Qualifying for Margin Loans
When you take out a margin loan, you are using the value of your stocks and other investments as collateral. Here are some investments that qualify to back margin loans, and the maximum percentage of each value that you are allowed to borrow:
- Convertible Bonds: 50 percent
- Corporate/non-convertible bonds: 70 percent
- Exchange traded funds: 70 percent
- FHLM, GNMA: 90 percent
- FNMAs: 90 percent
- Municipal bonds: 80 percent
- Mutual funds: 50 percent
- U.S. Government agency bonds: 80 percent
- U.S. listed common stock: 50 percent
- U.S. Treasury bonds/strips: 92 percent
- U.S. Treasury notes/bills: 95 percent
- Unit investment trusts: 50 percent
- VRDOs: 50 percent
- Warrants: 50 percent.
Unfortunately, some investments don’t qualify for margin loan collateral. These include:
- Annuities
- CATS and TIGRS
- Certificates of Deposit (CDs)
- Money market funds
- Non–U.S. mutual funds
- Retirement accounts
- Some managed accounts
- TRAKRS
- UGMA/UTMA accounts.
Benefits of Margin Loans
If you decide to take a margin loan to cover your home improvement costs, you’ll enjoy many benefits.
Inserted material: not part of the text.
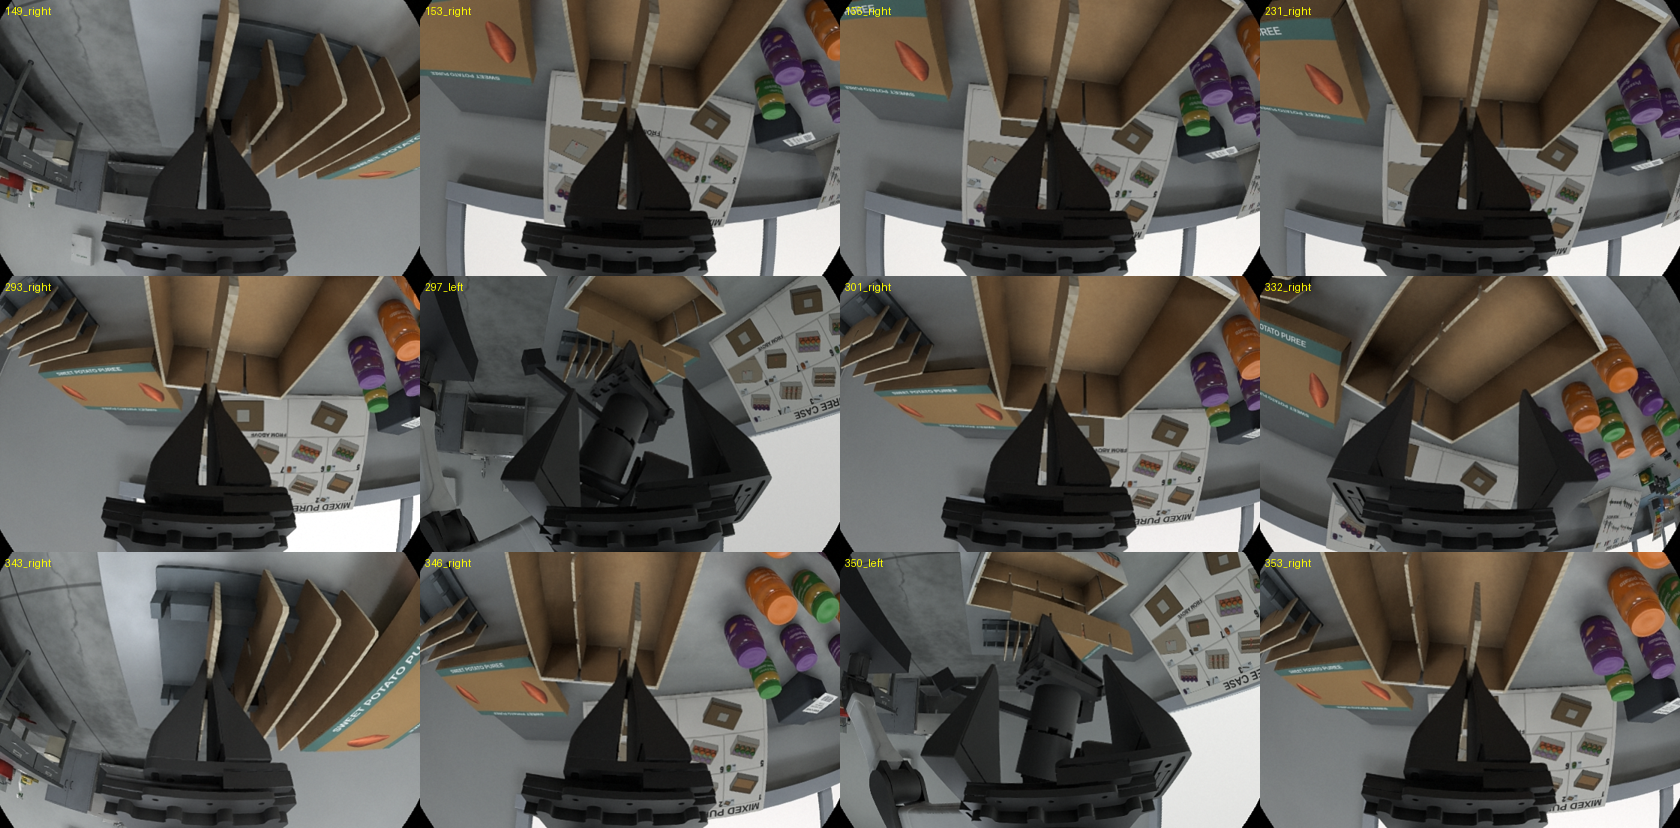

Some of these are the following:
- As long as you maintain a required equity level in your investment portfolio, you’ll have no set repayment schedule.
- By borrowing from your portfolio rather than selling it, you keep your investments and hopefully profit in the long run.
- Interest charges are added to your balance each month, but are not due at any specific time.
- Interest may be tax deductible, and margin interest may be exempt from the Alternative Minimum Tax.
- You can repay your loan at your convenience, either by depositing cash or selling securities.
- You maintain control of your portfolio while your loan is out.
- You’ll enjoy quick approval, with no credit check.
Risks of Margin Loans
While there are many advantages of borrowing against your portfolio, this home improvement financing option has some risks as well. Some of these include the following:
- If the market goes down, you may be forced to sell your stock.
- If the value of your portfolio goes down, you might have to deposit cash or other securities to your account.
- You can lose more funds than you’ve deposited in your margin account.
To minimize your risks, choose your most stable securities to borrow against. In addition, borrow less than the maximum allowable amount: Experts recommend borrowing no more than 50 percent of your portfolio’s total value. Lastly, keep your portfolio as diversified as possible and monitor it regularly, especially during changing market conditions.